Being in a relationship is never knowing when the unexpected will happen. It demands flexibility and responsiveness. Responding rather than reacting is the sutra I practice, learning to be like bamboo bending in the winds of change, rather than being the stiff and resistant oak that snaps when my partner’s fury is unleashed.
Being in a relationship is the counterpoint for my ego to see that its survival is a hindrance and not the end goal it supposes. Seeing the possibility of a way of being beyond what I can imagine is the purpose.
Being in a relationship defies the laws of logic. Does it support genetics and cultural imperatives? Are these two concepts at odds, or is one just a manifestation of the other?
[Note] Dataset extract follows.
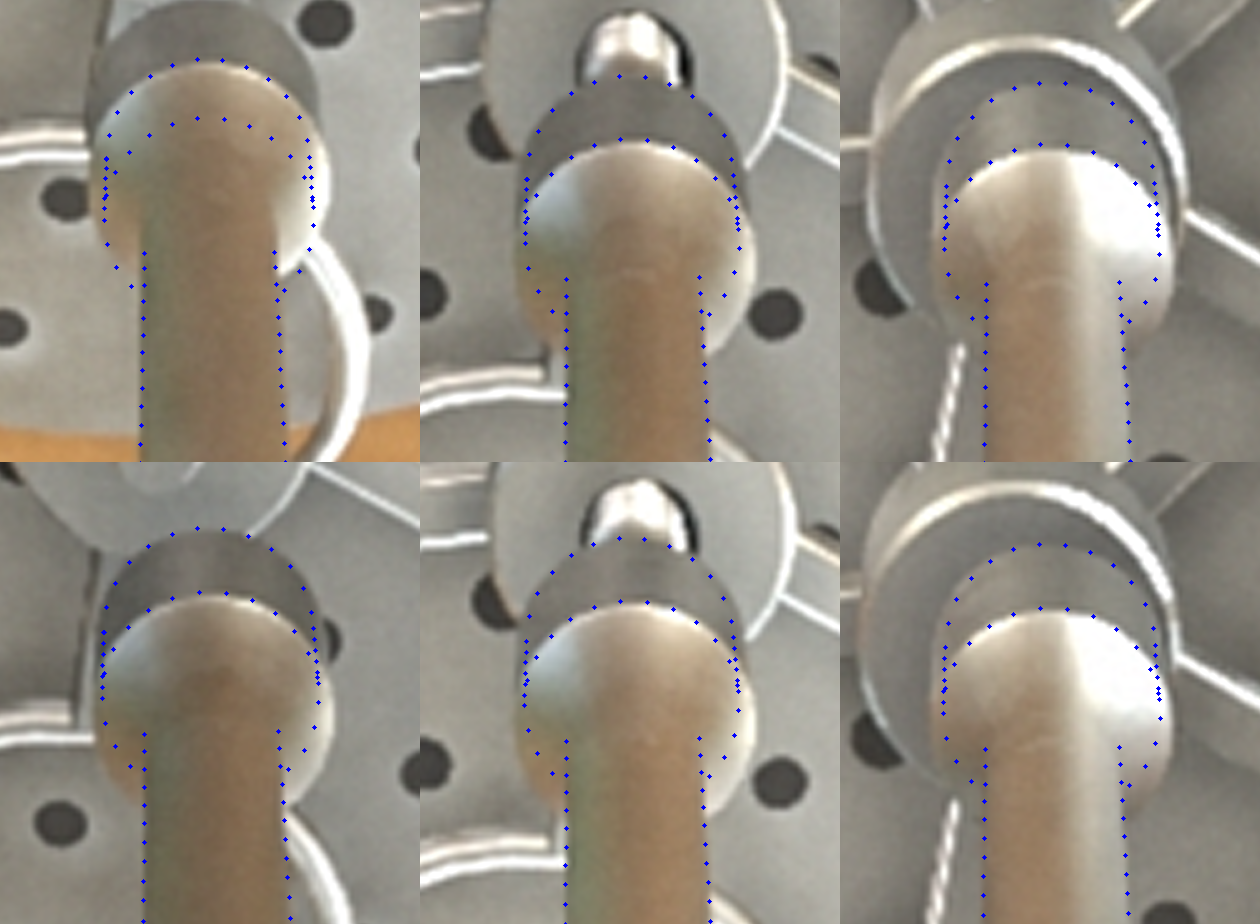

Being in a relationship forces me to consider another person every day we are together (and even when apart). Kids do this too.
Being in a relationship demands change if the partnership is to succeed. To grow is to change, cell by cell, reaching for the sun, shedding old ways of being and basking in her radiance with smug awareness knowing that I can learn, grow, and change.
Being in a relationship opens my eyes to see the world from another point of view. So different than mine, it glides over facts and focuses on feeling, sliding between meaning and metaphor, always looking for the light of creation. I am humbled.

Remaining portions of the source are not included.